Filipino film director (1947–2025)

Miguel "Mike" Pamintuan de Leon (May 24, 1947 – August 28, 2025) was a Filipino film director. He is regarded as one of the most significant filmmakers in the history of Philippine cinema. His films, which include Itim (1976), Kung Mangarap Ka't Magising (1977), Kakabakaba Ka Ba? (1980), Kisapmata (1981), Batch '81 (1981), Sister Stella L. (1984), Bayaning 3rd World (2000), and Citizen Jake (2018), tackle Philippine social and political themes. De Leon also shot and produced Lino Brocka's film Manila in the Claws of Light (1975), considered to be one of the greatest Filipino films.

==Early life and education==
De Leon was born on March 24, 1947, in Manila, Philippines, to producer Manuel de Leon and Imelda Pamintuan. Through his father, he is the grandson of LVN Pictures founder Narcisa "Sisang" de Leon. His sister, Narcisa ("Ching"), served as appointments secretary for President Corazon Aquino.

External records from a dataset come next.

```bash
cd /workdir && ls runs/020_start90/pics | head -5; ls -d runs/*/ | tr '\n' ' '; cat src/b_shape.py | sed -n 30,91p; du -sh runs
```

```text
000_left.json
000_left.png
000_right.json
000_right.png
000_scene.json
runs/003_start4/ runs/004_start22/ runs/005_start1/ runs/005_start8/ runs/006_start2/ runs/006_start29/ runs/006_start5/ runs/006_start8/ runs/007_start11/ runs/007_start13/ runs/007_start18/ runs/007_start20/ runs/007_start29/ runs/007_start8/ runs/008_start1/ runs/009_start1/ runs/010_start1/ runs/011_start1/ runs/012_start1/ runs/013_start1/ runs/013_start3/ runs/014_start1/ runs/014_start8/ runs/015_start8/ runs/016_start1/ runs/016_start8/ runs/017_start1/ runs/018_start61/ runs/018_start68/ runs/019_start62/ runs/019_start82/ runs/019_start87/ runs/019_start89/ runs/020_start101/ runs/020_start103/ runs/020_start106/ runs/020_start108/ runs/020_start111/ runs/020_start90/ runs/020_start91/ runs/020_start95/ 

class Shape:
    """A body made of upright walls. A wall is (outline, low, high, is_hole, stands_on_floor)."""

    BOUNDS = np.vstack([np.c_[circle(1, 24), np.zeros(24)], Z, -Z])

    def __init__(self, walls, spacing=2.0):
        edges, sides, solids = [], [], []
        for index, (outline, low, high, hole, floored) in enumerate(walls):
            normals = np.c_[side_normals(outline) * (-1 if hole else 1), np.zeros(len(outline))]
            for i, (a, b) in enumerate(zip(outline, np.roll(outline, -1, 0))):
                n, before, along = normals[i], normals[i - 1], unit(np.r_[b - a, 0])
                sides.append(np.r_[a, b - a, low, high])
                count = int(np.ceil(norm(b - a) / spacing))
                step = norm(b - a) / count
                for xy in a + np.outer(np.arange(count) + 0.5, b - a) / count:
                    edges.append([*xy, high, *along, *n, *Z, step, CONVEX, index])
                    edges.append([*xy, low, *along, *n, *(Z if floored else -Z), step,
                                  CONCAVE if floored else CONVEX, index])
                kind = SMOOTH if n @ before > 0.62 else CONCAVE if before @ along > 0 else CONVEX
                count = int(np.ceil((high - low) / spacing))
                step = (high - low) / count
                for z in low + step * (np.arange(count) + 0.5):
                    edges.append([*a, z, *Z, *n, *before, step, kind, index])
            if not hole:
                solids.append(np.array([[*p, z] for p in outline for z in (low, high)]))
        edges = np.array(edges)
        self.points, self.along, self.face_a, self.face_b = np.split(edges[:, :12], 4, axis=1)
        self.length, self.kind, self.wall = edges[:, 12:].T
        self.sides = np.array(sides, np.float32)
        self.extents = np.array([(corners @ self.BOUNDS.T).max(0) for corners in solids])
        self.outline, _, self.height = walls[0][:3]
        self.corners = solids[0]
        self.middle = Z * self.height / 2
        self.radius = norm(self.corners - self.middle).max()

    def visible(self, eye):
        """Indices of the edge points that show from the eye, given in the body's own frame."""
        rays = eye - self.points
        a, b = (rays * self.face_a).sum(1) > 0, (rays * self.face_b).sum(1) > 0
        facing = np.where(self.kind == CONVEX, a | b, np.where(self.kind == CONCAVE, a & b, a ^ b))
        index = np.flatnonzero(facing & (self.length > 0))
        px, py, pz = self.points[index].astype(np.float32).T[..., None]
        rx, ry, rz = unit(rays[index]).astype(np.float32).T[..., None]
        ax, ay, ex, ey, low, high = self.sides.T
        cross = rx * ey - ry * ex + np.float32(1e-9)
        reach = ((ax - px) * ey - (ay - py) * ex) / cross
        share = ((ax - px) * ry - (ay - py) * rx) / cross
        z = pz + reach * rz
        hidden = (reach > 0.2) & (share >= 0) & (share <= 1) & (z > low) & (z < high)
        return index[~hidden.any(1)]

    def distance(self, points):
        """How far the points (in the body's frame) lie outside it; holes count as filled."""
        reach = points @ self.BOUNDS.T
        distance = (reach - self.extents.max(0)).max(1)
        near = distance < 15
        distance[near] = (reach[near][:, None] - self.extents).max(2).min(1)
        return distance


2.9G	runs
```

He received his bachelor's degree from the Ateneo de Manila University before studying art history at the University of Heidelberg in Germany.

==Film career==
===Early career===
De Leon directed two short films, Sa Bisperas (1972) and Monologo (1975). In 1975, he established Cinema Artists Philippines, a production company. Its initial film production was Lino Brocka's Manila in the Claws of Light, where De Leon also served as cinematographer. He also produced Cirio H. Santiago's Happy Days Are Here Again (1974), a compilation of performances from musical comedies produced by LVN, Sampaguita Pictures, and Premiere Productions.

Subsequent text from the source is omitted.